Neighbor’s Club is pivotal to capturing the spending power and loyalty of next-generation Millennial customers on whom the company’s future depends.

“This group will make up nearly a quarter of the U.S. population by 2032, just ten years from now,” CEO Lawton reported in the recent earnings call. “Our sales comps for Millennials have outpaced non-millennials at Tractor Supply for five consecutive years. Millennials over-index on sales per customer, units per customer and average ticket.”

And whether customers shop online or visit the store, they are served expertly by the company’s 50,000+ team members, who treat customers well because the company treats them well. Tractor Supply was just named to Forbes list of America’s Best Large Employers, rising from number 329 in 2022 to 177 this year.

Lifestyle Is All

Many retailers claim to be a lifestyle brand, but Tractor Supply has earned the title.

“Many of the hobbies pursued by the Millennials fit with our Out Here lifestyle,” Lawton shared. “Tractor Supply enables passions and hobbies pursued by Millennials, whether it is a pursuit as simple as making memories with family and friends or caring for pets and animals, or getting outside to hunt fish or camp, or being more self-sufficient and sustainable.”

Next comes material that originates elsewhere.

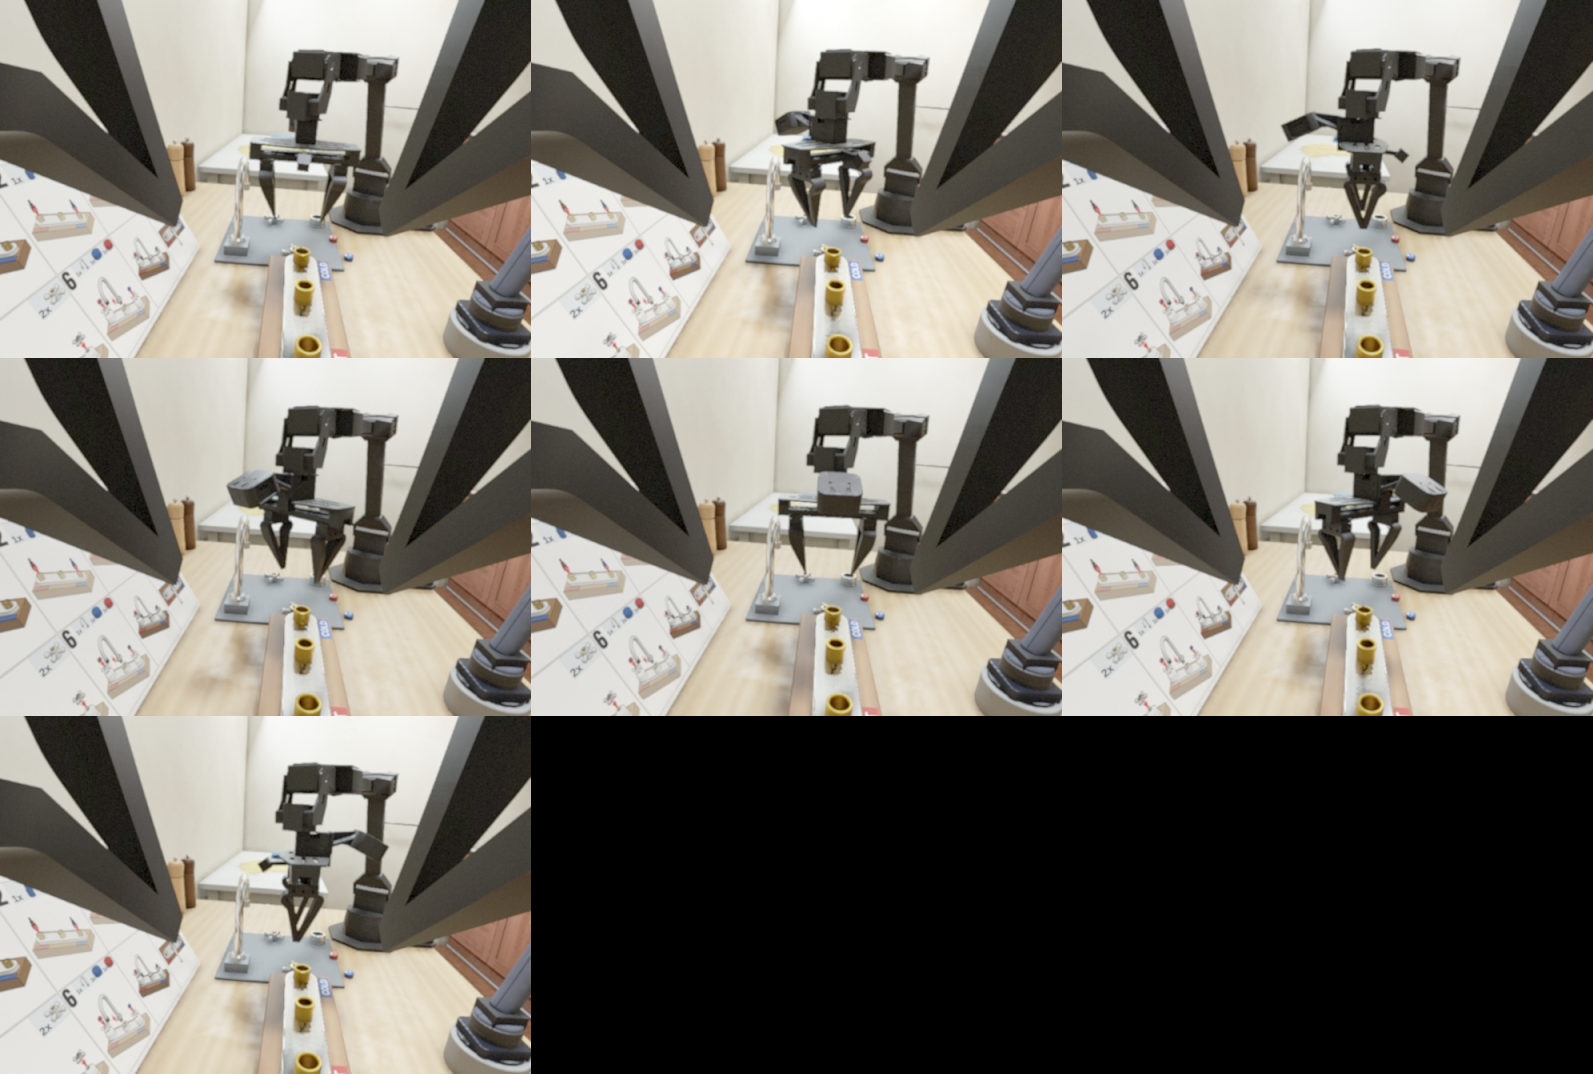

And he concluded, “Millennials are increasingly choosing to move out here. This is not just a phenomenon of the pandemic but rather a decade-long trend of net migration out of urban areas that skewed disproportionately among this younger generation.

“The rural lifestyle appeals to Millennials and it offers greater affordability, safety, self-sufficiency at a slower pace, and the ability to pursue hobbies and passions. Tractor Supply serves as a key resource in our local communities for Millennials to come to for trusted advice and expertise.”